Domestic team information
- 2013/14–present: Queensland
- 2014/15–present: Brisbane Heat
- 2015/16: Cricket Australia XI

Career statistics
| Competition | FC | LA | T20 |
| Matches | 99 | 70 | 125 |
| Runs scored | 4453 | 1659 | 1938 |
| Batting average | 32.50 | 27.65 | 21.77 |
| 100s/50s | 8/24 | 1/9 | 0/7 |
| Top score | 132 | 100* | 72* |
| Catches/stumpings | 360/5 | 87/7 | 74/17 |
- Source: ESPNcricinfo, 17 March 2026

= Jimmy Peirson =

Australian cricketer (born 1992)

James John Peirson (born 13 October 1992) is an Australian cricketer.

==Domestic career==
Peirson plays for Queensland and the Redlands Tigers in Brisbane Grade Cricket. He made his List A debut on 17 October 2013 for Queensland against New South Wales. He made his first-class debut for Cricket Australia XI against the West Indians during their tour of Australia in December 2015.
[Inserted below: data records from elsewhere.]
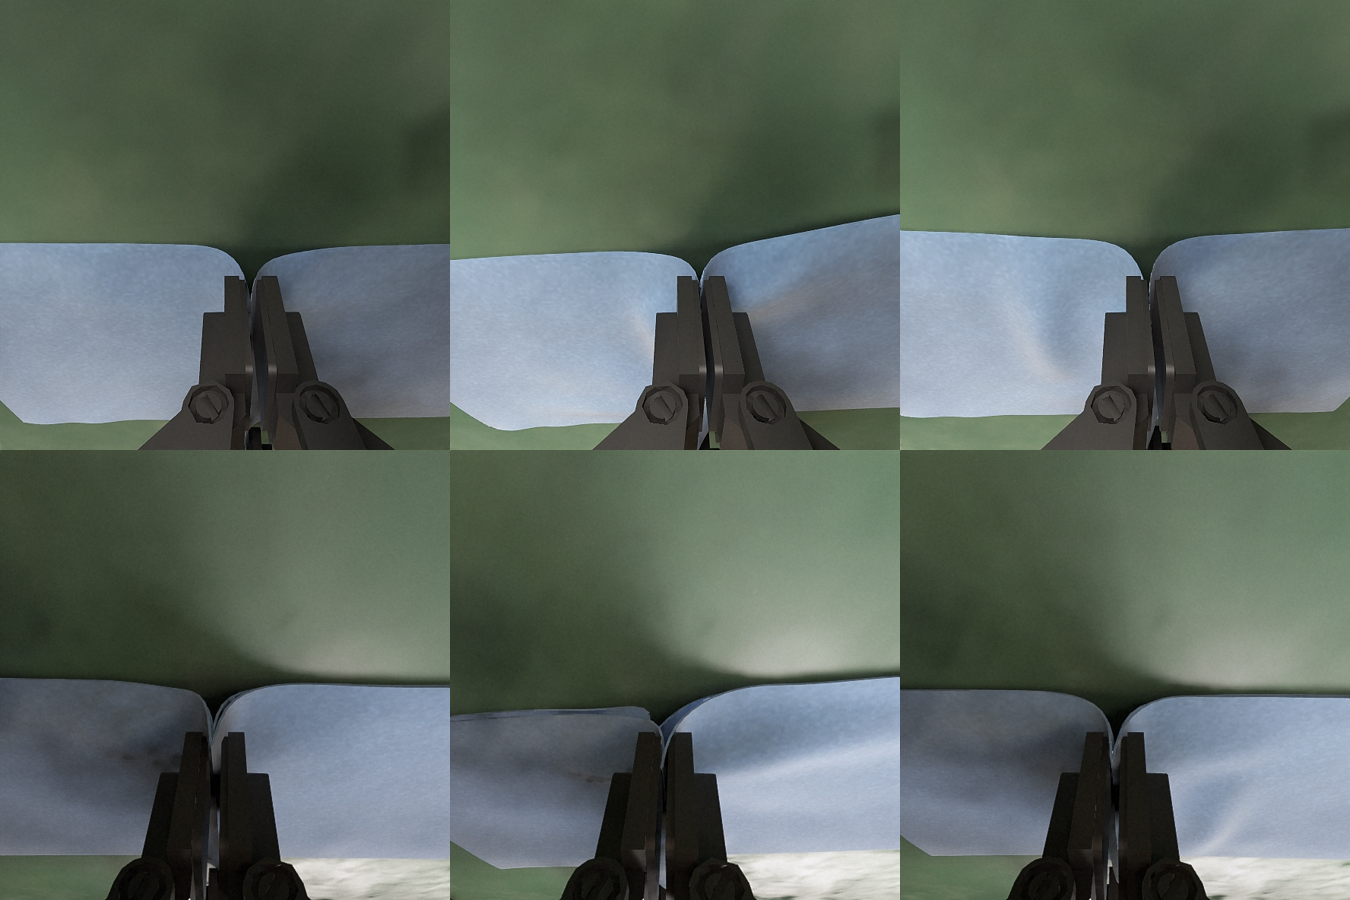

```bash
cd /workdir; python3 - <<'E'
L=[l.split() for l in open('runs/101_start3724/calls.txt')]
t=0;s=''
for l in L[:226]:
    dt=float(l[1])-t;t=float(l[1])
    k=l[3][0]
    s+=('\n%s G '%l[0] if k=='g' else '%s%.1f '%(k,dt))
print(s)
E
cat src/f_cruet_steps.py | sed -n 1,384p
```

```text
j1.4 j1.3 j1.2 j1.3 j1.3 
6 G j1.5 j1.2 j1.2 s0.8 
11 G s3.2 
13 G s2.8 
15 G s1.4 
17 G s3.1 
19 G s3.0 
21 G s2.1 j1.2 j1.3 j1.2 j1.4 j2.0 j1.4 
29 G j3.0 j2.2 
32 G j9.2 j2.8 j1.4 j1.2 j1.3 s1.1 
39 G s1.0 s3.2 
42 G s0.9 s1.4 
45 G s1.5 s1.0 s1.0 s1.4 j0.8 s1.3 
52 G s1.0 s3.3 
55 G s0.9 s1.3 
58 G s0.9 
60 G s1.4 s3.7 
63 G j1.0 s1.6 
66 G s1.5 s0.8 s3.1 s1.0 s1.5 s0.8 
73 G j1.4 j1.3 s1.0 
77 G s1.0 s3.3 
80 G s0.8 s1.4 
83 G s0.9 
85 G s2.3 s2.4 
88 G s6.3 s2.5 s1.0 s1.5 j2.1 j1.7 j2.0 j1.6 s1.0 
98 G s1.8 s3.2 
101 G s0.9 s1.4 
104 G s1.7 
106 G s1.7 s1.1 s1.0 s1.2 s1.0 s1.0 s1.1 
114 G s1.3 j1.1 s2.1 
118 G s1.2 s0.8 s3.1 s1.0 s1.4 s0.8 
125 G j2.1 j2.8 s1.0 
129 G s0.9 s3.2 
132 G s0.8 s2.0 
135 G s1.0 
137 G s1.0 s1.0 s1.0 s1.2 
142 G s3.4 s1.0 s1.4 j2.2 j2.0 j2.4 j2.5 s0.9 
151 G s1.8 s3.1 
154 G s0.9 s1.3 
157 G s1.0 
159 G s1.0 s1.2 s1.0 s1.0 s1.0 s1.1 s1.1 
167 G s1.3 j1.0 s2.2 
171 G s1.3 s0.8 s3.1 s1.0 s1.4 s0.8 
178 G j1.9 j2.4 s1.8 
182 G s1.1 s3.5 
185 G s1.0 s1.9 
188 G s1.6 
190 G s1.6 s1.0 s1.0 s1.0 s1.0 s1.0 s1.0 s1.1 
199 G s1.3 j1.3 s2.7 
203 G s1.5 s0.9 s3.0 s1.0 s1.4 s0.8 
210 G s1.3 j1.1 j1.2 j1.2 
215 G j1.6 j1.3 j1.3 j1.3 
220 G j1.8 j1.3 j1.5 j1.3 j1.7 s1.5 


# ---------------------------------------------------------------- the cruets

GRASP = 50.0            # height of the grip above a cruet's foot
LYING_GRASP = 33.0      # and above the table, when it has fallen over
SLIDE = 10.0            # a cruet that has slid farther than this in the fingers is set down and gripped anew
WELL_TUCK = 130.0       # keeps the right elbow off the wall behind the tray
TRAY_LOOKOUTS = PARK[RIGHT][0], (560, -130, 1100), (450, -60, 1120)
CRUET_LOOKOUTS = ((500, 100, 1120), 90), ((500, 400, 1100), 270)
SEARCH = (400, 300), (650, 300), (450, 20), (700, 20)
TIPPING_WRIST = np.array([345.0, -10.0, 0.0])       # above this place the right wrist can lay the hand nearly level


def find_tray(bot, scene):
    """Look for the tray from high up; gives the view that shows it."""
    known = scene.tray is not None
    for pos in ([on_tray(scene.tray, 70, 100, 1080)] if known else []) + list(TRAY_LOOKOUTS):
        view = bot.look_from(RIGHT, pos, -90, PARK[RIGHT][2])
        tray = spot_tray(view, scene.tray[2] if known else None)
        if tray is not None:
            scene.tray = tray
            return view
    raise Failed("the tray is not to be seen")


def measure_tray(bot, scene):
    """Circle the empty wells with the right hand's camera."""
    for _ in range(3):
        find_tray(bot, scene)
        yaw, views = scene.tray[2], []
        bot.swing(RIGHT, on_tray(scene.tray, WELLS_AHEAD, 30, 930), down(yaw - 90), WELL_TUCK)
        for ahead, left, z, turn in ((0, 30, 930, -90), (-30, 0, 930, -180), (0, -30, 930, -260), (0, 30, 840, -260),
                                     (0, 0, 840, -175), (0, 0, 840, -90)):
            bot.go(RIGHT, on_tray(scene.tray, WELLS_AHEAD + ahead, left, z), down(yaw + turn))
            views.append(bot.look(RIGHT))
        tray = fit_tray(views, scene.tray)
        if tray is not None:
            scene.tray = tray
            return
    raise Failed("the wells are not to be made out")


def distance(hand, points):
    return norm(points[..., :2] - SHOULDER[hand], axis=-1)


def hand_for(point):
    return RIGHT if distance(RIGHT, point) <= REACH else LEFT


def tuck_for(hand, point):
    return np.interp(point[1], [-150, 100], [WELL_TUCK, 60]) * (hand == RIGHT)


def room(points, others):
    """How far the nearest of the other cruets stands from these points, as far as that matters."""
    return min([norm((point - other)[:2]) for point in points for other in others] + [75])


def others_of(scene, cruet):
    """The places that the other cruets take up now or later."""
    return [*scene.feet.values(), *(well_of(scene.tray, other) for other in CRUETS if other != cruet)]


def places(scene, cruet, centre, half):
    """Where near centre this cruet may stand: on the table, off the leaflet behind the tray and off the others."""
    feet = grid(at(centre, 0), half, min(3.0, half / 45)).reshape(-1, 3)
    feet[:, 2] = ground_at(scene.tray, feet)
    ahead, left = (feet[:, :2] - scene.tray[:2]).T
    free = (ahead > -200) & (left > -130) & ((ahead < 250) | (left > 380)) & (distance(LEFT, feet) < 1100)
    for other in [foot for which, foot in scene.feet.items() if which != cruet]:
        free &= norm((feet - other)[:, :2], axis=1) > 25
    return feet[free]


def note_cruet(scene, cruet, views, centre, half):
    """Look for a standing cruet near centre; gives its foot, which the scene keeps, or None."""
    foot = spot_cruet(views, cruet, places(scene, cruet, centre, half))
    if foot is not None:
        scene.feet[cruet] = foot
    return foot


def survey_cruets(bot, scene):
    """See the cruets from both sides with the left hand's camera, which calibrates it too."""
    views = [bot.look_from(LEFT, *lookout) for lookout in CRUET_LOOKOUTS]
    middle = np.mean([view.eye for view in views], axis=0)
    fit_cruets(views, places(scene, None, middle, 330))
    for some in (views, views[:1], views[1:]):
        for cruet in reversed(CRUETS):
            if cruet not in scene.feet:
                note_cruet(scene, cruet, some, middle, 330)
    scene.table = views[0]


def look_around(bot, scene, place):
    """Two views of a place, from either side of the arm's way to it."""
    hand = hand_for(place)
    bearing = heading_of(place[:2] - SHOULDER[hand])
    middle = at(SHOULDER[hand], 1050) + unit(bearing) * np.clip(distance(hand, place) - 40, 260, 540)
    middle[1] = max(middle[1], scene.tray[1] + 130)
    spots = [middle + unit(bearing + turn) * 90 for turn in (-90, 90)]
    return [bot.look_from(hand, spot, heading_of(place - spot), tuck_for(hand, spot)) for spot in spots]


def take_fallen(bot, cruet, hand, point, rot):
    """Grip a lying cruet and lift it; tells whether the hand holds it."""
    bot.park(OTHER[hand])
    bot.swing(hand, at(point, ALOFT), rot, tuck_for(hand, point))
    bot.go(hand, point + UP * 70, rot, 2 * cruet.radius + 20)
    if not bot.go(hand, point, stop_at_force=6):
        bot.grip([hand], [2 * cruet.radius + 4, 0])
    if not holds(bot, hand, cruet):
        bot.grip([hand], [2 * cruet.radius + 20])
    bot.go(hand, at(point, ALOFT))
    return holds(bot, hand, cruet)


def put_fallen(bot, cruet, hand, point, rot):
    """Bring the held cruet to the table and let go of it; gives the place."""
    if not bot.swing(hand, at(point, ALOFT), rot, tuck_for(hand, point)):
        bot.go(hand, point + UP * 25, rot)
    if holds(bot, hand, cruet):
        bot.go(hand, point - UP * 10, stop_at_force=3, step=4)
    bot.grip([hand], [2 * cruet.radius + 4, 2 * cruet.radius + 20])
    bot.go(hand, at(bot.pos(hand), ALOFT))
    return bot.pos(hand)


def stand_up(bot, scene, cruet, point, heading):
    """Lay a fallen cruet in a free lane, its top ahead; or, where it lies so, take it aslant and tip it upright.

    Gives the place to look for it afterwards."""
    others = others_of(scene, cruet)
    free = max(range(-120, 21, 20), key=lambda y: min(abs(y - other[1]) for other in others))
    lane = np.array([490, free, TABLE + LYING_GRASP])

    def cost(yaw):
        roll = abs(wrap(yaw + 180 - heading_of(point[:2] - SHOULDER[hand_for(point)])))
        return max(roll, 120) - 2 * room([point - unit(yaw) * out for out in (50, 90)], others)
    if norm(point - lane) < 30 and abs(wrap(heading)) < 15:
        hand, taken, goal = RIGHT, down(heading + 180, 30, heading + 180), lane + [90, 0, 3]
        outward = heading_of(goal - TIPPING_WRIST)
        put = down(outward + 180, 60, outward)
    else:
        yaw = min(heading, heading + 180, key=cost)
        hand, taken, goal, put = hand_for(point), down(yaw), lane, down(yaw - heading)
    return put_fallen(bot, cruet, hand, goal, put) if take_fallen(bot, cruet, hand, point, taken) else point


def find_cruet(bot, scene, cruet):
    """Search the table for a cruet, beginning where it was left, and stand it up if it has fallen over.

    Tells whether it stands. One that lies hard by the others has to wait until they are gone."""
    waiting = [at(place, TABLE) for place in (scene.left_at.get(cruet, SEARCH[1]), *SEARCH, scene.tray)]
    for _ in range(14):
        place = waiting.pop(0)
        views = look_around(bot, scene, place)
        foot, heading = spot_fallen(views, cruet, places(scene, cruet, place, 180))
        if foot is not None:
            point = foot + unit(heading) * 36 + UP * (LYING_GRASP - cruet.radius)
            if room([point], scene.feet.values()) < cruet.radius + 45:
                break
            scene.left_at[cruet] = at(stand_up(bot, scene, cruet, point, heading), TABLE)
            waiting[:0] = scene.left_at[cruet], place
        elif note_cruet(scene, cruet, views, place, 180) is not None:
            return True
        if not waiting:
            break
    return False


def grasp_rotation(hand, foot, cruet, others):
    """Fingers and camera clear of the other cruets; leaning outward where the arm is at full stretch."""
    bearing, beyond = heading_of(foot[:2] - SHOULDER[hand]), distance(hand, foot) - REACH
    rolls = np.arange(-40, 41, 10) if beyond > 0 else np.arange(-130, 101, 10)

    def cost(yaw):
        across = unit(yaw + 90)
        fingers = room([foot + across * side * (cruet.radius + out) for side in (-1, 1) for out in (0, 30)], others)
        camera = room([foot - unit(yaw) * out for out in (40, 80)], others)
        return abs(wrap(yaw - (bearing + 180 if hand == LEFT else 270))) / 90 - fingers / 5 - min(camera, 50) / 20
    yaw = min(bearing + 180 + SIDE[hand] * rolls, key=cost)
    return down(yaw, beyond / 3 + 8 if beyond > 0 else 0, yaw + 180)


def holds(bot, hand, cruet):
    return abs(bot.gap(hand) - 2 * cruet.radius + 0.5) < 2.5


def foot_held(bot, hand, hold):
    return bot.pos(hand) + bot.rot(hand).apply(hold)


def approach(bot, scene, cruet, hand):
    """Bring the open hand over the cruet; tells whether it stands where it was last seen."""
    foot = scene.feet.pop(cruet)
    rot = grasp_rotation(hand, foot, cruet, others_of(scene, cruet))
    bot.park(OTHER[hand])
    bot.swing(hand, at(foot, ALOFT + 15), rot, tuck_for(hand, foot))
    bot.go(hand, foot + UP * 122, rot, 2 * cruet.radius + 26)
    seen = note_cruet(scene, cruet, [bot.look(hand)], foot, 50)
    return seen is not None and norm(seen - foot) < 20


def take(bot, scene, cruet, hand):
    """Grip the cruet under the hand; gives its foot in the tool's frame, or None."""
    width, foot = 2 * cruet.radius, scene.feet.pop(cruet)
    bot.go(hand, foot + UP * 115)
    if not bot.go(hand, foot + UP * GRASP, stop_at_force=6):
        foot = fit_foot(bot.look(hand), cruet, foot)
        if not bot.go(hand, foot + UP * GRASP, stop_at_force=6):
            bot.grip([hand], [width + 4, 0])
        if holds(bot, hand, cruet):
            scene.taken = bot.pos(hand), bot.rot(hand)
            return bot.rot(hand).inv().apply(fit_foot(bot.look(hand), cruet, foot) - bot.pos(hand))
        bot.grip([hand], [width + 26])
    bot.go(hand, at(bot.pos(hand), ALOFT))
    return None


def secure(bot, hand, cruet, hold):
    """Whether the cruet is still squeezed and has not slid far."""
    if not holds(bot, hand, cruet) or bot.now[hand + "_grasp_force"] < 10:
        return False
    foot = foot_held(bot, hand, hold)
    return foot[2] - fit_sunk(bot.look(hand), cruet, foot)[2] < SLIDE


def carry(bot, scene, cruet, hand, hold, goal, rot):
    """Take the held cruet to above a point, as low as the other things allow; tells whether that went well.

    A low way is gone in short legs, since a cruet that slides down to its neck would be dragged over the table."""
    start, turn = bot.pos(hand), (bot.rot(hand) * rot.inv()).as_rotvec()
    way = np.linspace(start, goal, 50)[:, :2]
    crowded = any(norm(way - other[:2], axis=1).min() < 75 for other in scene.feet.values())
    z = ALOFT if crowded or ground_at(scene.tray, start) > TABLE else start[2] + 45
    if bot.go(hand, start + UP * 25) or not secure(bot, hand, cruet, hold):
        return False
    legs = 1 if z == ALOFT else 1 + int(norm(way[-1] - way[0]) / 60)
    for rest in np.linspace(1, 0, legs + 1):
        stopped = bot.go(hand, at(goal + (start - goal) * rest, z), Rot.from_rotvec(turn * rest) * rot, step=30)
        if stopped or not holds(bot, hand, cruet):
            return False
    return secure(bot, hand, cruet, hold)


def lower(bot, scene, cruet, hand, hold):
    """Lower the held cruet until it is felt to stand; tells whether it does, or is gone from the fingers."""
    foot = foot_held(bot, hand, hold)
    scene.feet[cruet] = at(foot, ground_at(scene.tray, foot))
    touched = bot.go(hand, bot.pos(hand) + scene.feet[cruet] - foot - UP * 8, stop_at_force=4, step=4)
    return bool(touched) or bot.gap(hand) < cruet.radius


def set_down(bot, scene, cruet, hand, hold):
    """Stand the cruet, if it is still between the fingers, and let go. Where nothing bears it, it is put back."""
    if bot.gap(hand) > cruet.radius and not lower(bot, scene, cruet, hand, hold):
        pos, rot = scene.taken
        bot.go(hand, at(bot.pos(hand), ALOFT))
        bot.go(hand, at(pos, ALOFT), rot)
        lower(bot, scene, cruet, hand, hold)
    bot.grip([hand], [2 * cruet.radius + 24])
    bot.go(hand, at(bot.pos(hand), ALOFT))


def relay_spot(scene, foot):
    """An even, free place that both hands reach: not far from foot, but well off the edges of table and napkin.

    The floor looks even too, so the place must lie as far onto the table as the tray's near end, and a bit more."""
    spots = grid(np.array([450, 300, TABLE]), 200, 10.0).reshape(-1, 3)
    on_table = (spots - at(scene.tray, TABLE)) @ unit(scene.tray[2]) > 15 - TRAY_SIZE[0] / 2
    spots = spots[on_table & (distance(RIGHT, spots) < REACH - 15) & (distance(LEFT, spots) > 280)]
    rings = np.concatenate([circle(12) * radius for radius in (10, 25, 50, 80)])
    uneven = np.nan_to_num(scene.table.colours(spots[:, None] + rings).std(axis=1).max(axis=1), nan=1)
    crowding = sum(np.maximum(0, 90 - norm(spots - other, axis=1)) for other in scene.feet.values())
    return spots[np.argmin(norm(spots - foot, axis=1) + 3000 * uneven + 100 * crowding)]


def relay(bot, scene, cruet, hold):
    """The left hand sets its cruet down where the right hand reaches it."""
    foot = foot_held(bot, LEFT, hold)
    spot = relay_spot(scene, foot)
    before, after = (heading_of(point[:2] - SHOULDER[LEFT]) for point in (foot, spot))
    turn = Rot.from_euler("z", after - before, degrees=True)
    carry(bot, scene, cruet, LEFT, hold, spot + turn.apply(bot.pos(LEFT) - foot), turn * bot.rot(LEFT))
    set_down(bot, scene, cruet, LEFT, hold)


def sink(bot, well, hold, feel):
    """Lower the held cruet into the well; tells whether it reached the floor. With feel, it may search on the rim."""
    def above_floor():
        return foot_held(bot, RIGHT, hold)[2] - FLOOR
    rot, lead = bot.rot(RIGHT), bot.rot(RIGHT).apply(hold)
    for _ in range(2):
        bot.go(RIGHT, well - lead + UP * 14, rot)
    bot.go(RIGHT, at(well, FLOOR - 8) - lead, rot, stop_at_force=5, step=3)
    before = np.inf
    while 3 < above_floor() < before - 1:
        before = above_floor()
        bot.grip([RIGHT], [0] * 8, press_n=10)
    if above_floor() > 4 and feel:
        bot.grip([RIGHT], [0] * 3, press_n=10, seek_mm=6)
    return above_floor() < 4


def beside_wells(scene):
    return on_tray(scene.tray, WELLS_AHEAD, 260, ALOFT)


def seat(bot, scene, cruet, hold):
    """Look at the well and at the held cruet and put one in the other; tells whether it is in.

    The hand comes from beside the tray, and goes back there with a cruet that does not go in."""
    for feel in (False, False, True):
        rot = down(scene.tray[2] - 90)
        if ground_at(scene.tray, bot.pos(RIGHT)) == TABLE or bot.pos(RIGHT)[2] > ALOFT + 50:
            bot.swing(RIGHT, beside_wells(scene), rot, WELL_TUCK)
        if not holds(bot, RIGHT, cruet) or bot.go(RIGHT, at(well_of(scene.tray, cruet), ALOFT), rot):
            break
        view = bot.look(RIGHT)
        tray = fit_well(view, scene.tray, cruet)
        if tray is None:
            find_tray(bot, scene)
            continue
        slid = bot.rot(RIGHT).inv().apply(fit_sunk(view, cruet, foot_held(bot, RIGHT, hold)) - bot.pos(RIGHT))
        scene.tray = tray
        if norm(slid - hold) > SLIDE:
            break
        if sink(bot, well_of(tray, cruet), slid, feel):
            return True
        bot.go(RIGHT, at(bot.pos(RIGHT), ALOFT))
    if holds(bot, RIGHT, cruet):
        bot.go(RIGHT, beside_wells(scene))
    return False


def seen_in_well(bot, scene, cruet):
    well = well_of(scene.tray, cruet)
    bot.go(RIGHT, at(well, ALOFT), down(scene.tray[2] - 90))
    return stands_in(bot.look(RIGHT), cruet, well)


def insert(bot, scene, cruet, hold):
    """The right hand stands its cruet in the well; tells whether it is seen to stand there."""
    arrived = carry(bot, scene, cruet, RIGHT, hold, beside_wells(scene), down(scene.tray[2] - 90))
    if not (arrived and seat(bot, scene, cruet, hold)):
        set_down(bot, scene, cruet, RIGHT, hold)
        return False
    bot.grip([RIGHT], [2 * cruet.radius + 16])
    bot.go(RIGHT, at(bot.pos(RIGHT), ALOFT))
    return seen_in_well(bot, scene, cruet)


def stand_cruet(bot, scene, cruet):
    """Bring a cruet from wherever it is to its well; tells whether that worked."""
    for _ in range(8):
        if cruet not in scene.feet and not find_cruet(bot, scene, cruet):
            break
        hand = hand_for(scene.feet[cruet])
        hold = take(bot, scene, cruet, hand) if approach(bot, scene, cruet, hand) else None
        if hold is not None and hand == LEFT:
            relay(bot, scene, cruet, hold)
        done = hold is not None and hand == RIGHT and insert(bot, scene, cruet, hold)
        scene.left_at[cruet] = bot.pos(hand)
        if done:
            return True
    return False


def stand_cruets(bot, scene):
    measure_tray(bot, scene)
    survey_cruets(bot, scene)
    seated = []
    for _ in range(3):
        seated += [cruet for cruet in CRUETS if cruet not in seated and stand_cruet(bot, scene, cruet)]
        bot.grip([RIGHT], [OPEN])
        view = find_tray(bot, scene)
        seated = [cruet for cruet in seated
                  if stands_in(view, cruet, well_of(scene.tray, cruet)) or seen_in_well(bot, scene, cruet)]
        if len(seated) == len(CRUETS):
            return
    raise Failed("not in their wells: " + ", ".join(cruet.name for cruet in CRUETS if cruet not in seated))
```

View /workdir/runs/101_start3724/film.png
Peirson was Queensland's youngest-ever Sheffield Shield winning captain when the Queensland Bulls won the competition in 2018. He was part of Queensland's 2020-2021 Sheffield Shield winning side for the second time in his career when the Queensland Bulls defeated New South Wales by an innings and 33 runs at Allan Border Field. In November 2020, in the fourth round of the 2020–21 Sheffield Shield season, Peirson scored his maiden century in first-class cricket.

==International career==
In May 2023, he received his first international call-up for the Test matches against England, in the 2023 Ashes series.